AGGIUNTE DI SPESSORE
Ovviamente una base di siffatta valenza aveva comunque bisogno di un gruppo di nuovi in grado di formare un collettivo da massimo campionato. La migliore intuizione è nata curiosamente da un forfait: quello di Jordan Bone, giocatore dall’ottimo curriculum che però, ad un mese dall’inizio della regular season, ha rinunciato a vestire la maglia di Cremona per motivi personali. Ecco che dal cilindro è stato tirato fuori Marcus Zegarowski, play formatosi a Creighton (stesso college di Ryan Hawkins) e primo rookie di questa lista. Attualmente è il miglior marcatore dei suoi con 12.5 punti a partita e il 49% sia da dentro l’area che da dietro l’arco.
11.7 ad allacciata di scarpa, invece, per la guardia Wayne McCullough, reduce da due buone stagioni al Darussafaka dove ha avuto modo di disputare anche la Champions League. Ma dall’A2 arriva anche il lungo atipico Nathan Adrian, che con la canotta di Forlì è stato eletto MVP della scorsa regular season.
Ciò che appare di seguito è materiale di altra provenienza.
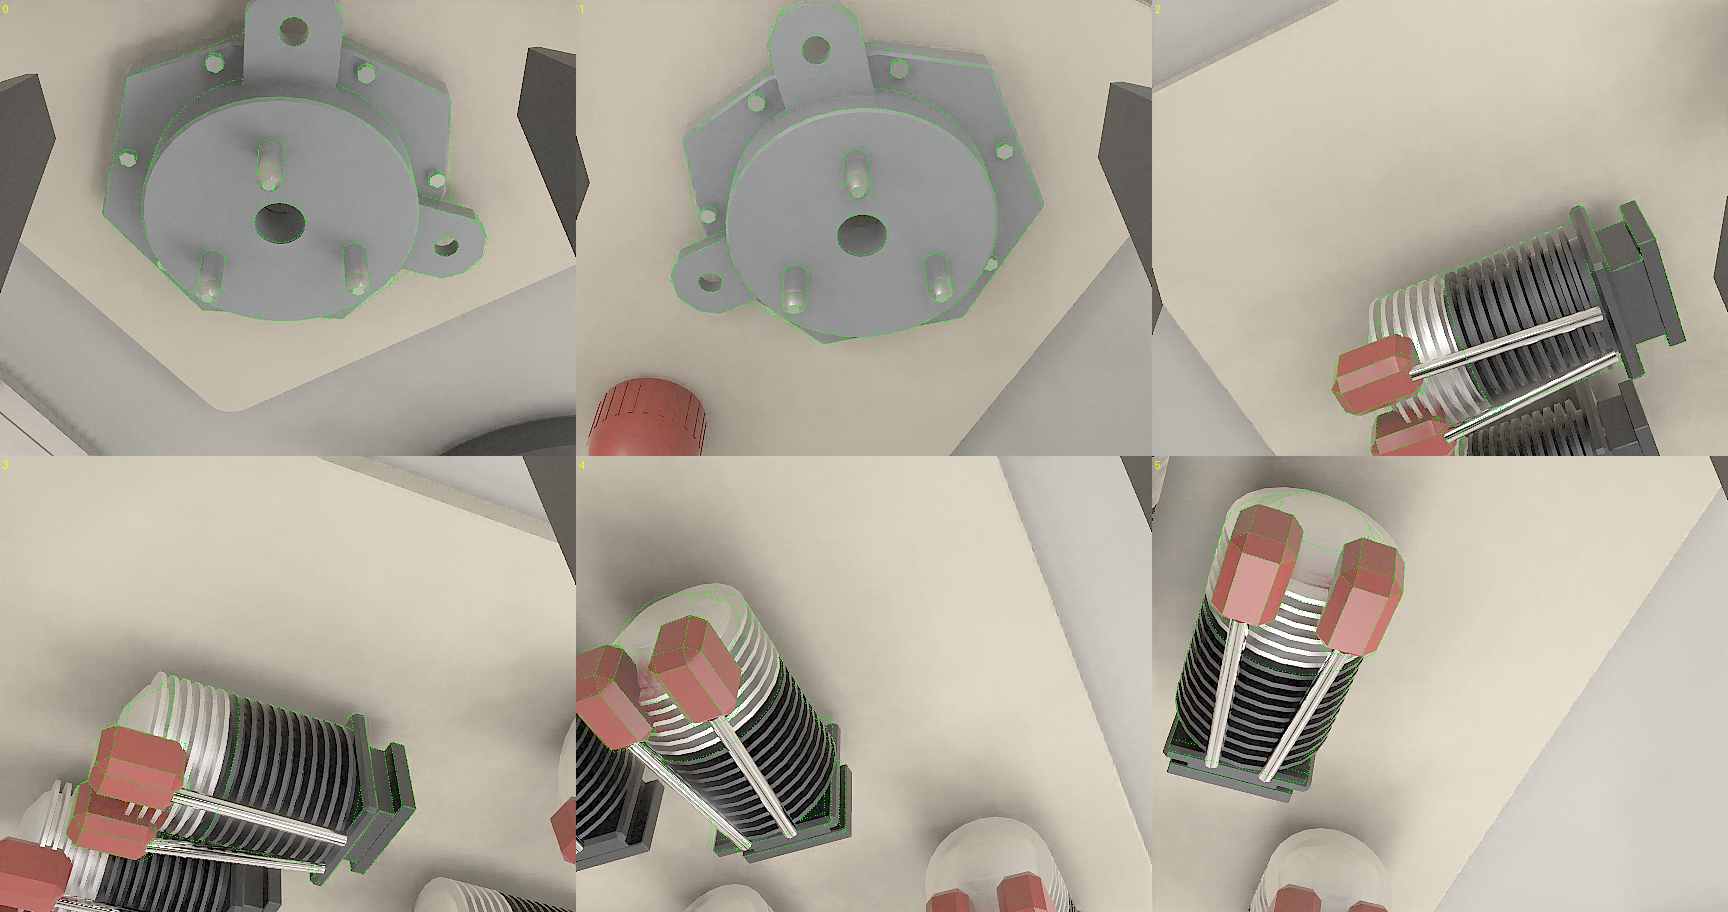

Altro rookie e altra scommessa vinta è sicuramente il pivot Grant Golden, prodotto di Richmond di cui abbiamo già evidenziato i numeri, in particolare relazionandoli a quelli di Ogbeide. Infine a Cremona è arrivato anche un italiano d’indubbia esperienza come Simone Zanotti, affrontato da Pistoia nella finale promozione contro Torino.
CREMONA: NESSUNA RISERVA E SOLIDITÀ OFFENSIVA
Guardando giocare gli uomini di coach Cavina, si ha subito il quadro di un team in cui tutti sono in grado di mettere il loro mattoncino per la causa. Non si ravvede certo la presenza di un gran realizzatore o di una principale bocca da fuoco, ma un sistema dove ognuno può essere in grado di incidere. Zegarowski, McCullough e Denegri sono le garanzie dalla lunga, mentre Golden rappresenta il punto di riferimento nel pitturato. In generale, Cremona è brava a correre il campo e a giocare in transizione, affidandosi anche ad un ottimo giro palla.
Il segreto risiede nell’attenzione difensiva e nell’aggressività che i lombardi mettono ogni qual volta gli avversari superano la loro metà campo. Stiamo parlando infatti di una solidità comprovata da un dato di per sé impressionante: Cremona è infatti la quinta miglior difesa del campionato, dietro solamente ai top team Milano, Brescia, Venezia e Virtus Bologna. Un altro elemento che rende l’idea di che partita a scacchi sarà il confronto del PalaCarrara.